Папуасы из деревни Гумбу пожаловали под вечер. Сперва послышался звонкий протяжный свист, а затем из-за кустов выступил целый отряд туземцев, вооруженных копьями, луками со стрелами и каменными топорами.
Ученый вышел к ним навстречу, приглашая знаками приблизиться. Папуасы побросали оружие и подошли. Намерения у них были самые мирные: они принесли связки сахарного тростника, клубни таро, кокосовые орехи. Щедро одарив каждого, Маклай сказал:
— А теперь будем спать. Спокойной ночи, друзья папуасы…
Крохотная хижина Маклая была разделена парусиновой перегородкой на два отделения и имела маленькую веранду. Комната, в которой жил ученый, не превышала по площади квадратной сажени. У одной стены он устроил постель, у другой — стоял письменный стол и шезлонг. На столе он расставил приборы. Здесь же находились фотографии матери и Оли. Ветер пронизывал хижину насквозь. Тропический ливень легко пробивал крышу из пальмовых листьев, вода заливала дневники и книги.

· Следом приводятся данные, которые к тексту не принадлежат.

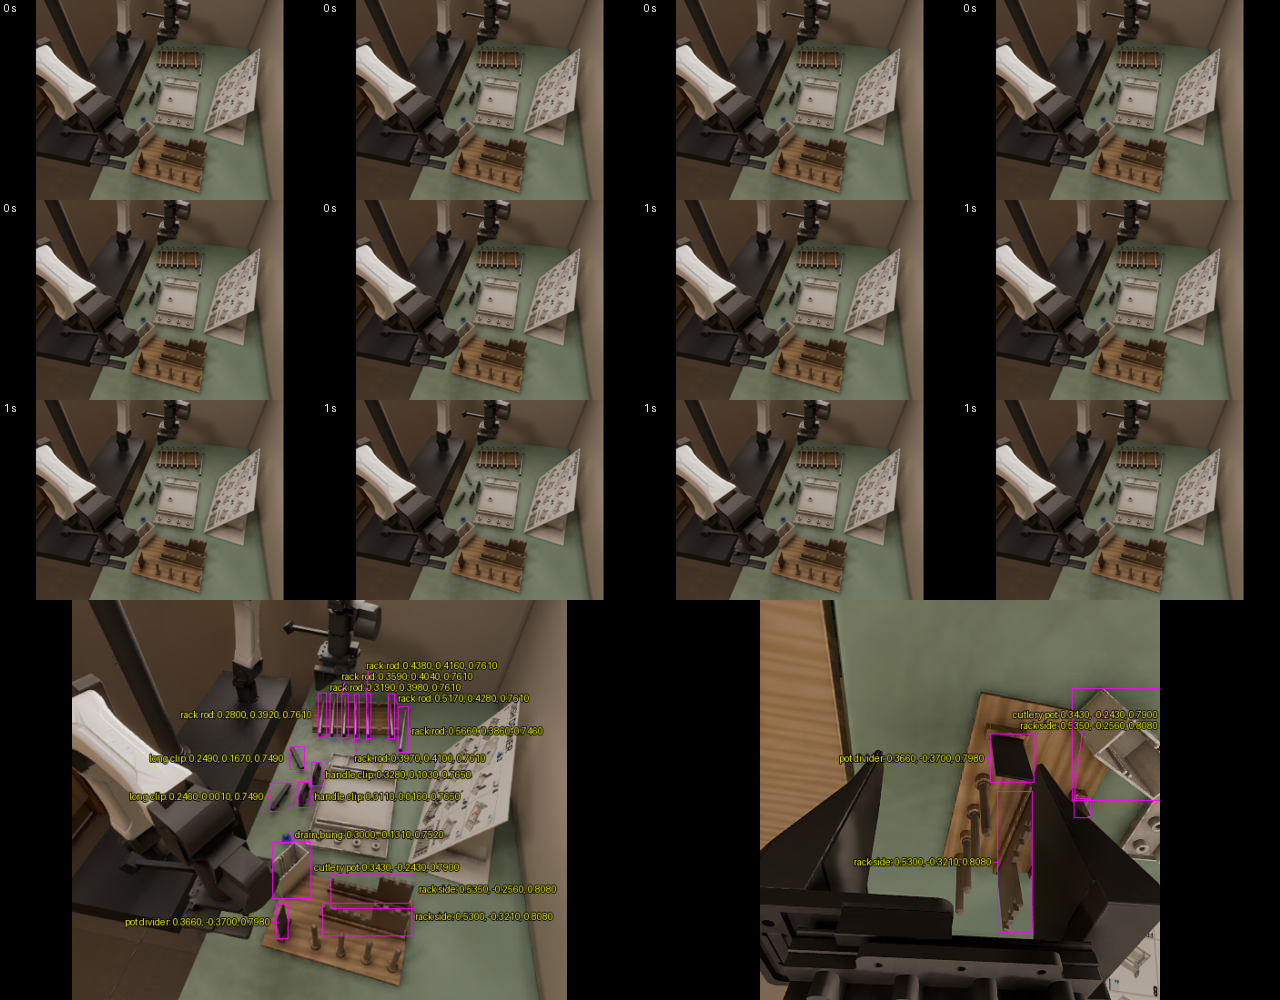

Выбор места для хижины оказался неудачным. Мыс Гарагаси был самым нездоровым по климатическим условиям на всем берегу залива Астролябии. По этому поводу командир корвета «Витязь» Назимов доносил в рапорте начальству: «Г. Маклай прибыл на Новую Гвинею совершенно без всяких средств для устройства и существования своего и его двух наемных слуг… Местность, избранная им для жилья, по общему нашему убеждению, неудобная; в случае крайности ему отрезаны все пути для отступления, и она имеет все данные для развития лихорадки. Переночевавший одну только ночь в доме Маклая инженер-механик прапорщик Богомолов получил лихорадку перемежающуюся 16 сентября и болен по сие время; слуга швед остался там уже пораженный лихорадкой, и сам г. Маклай уже ощущал припадки лихорадки. Через пять дней по уходе корвета лихорадка начала развиваться в команде корвета. Кроме этих губительных обстоятельств для г. Маклая, он не может из своего жилья усмотреть ни одного проходящего корабля, и, обратно, ни один корабль, проходя мимо, никогда не будет в состоянии рассмотреть местопребывание европейца и флаг, который я ему устроил на мачте…»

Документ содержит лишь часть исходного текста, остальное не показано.